Она умолкла, а слово «сам» все еще слышалось в комнате. Получив одобрение в высшей инстанции, Патрис весело посмотрел на Элизабет. Все встали из-за стола.

– Подайте нам кофе в сад, – сказала Мази, обращаясь к Евлалии.

И она направилась к двери королевской походкой, выпрямив спину и гордо выпятив бюст. Паркет поскрипывал под тяжестью ее веса.

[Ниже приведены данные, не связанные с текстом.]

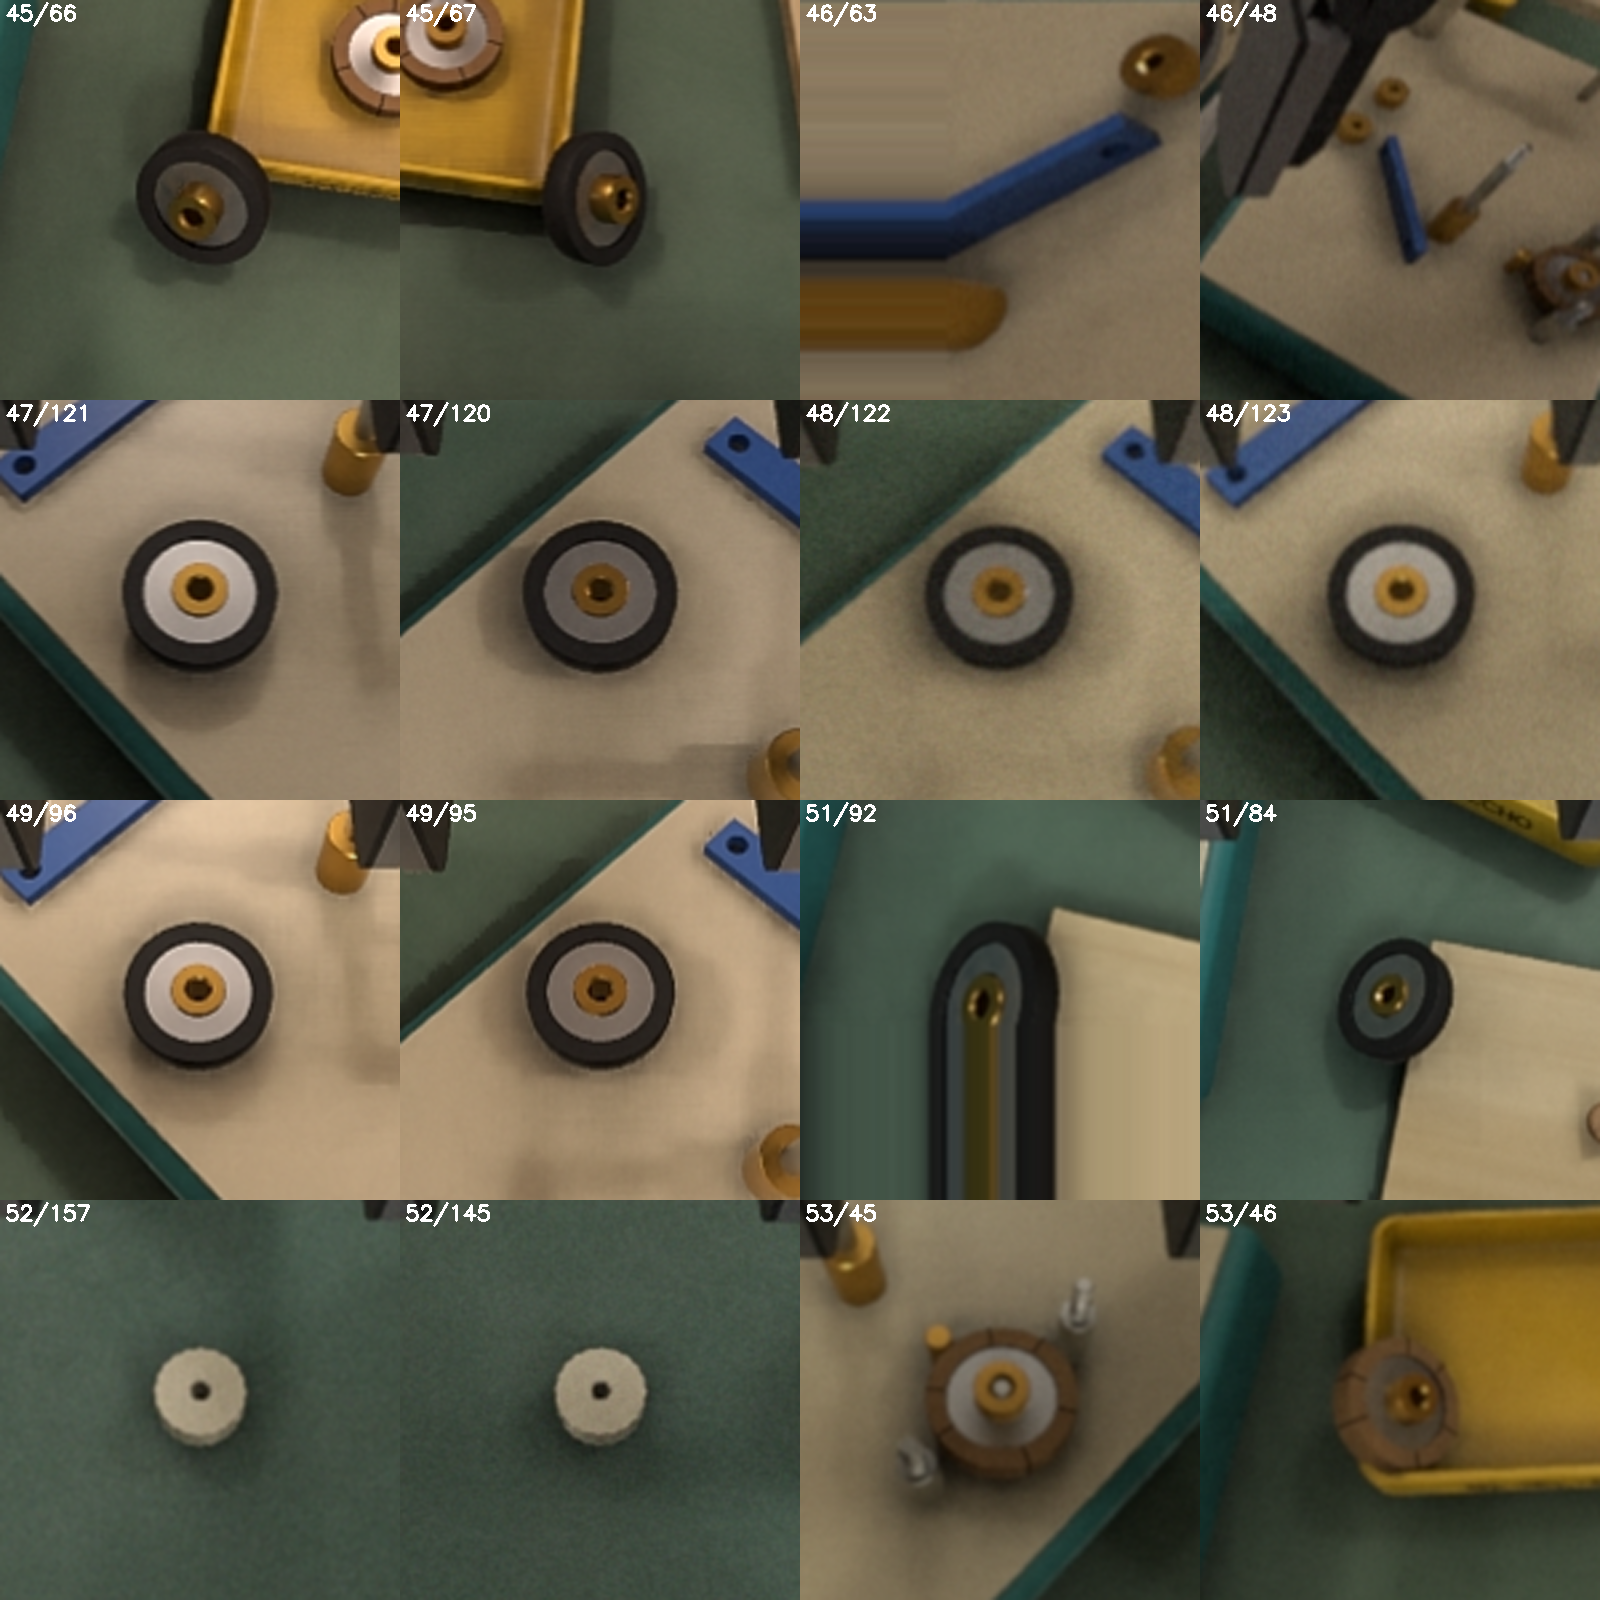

Столовая выходила в большой, тенистый, но плохо ухоженный сад. От улицы он был отгорожен каменной стеной. Главная аллея, посыпанная мелким гравием, шла от ворот между двух лужаек, на одной из них росли густые заросли бегонии, на другой размещался круглый высохший бассейн. Далее шла площадка для крокета, вся заросшая сорняками. На детских качелях Патриса все еще была подвешена дощечка, раскачиваемая иногда только ветром. Стол стоял под дубом. Мази и мадам Монастье уселись в широкие плетеные кресла, Патрис – в шезлонг, а Элизабет, которой хотелось немного позагорать, вытащила из тенистых кустов кресло-качалку, села в него поудобнее и повернула лицо к солнцу. Раскачиваясь в кресле, она рассматривала из-под полуопущенных век большой трехэтажный дом из серого камня с широкими переплетами на окнах, с крыльцом, на которое вели три ступеньки, с черепичной крышей, на которой виднелись овальные окошечки, напоминающие птичьи гнезда. На нижнем этаже комнаты для приема еще сохраняли признаки жизни, но выше почти половина комнат служила кладовыми. Молодая Евлалия принесла кофе, у которого, как всегда, был резковатый привкус железа. Мази и мадам Монастье выпили его мелкими глотками с видом гурманок и таким достоинством, какое не поддавалось никакой критике. Мази даже позволила себе дополнительное удовольствие: обмакнув в это пойло кусочек сахара, держа его кончиками пальцев, она поднесла его ко рту. Смоченный сахар захрустел. Может, и зубы у нее были вставными?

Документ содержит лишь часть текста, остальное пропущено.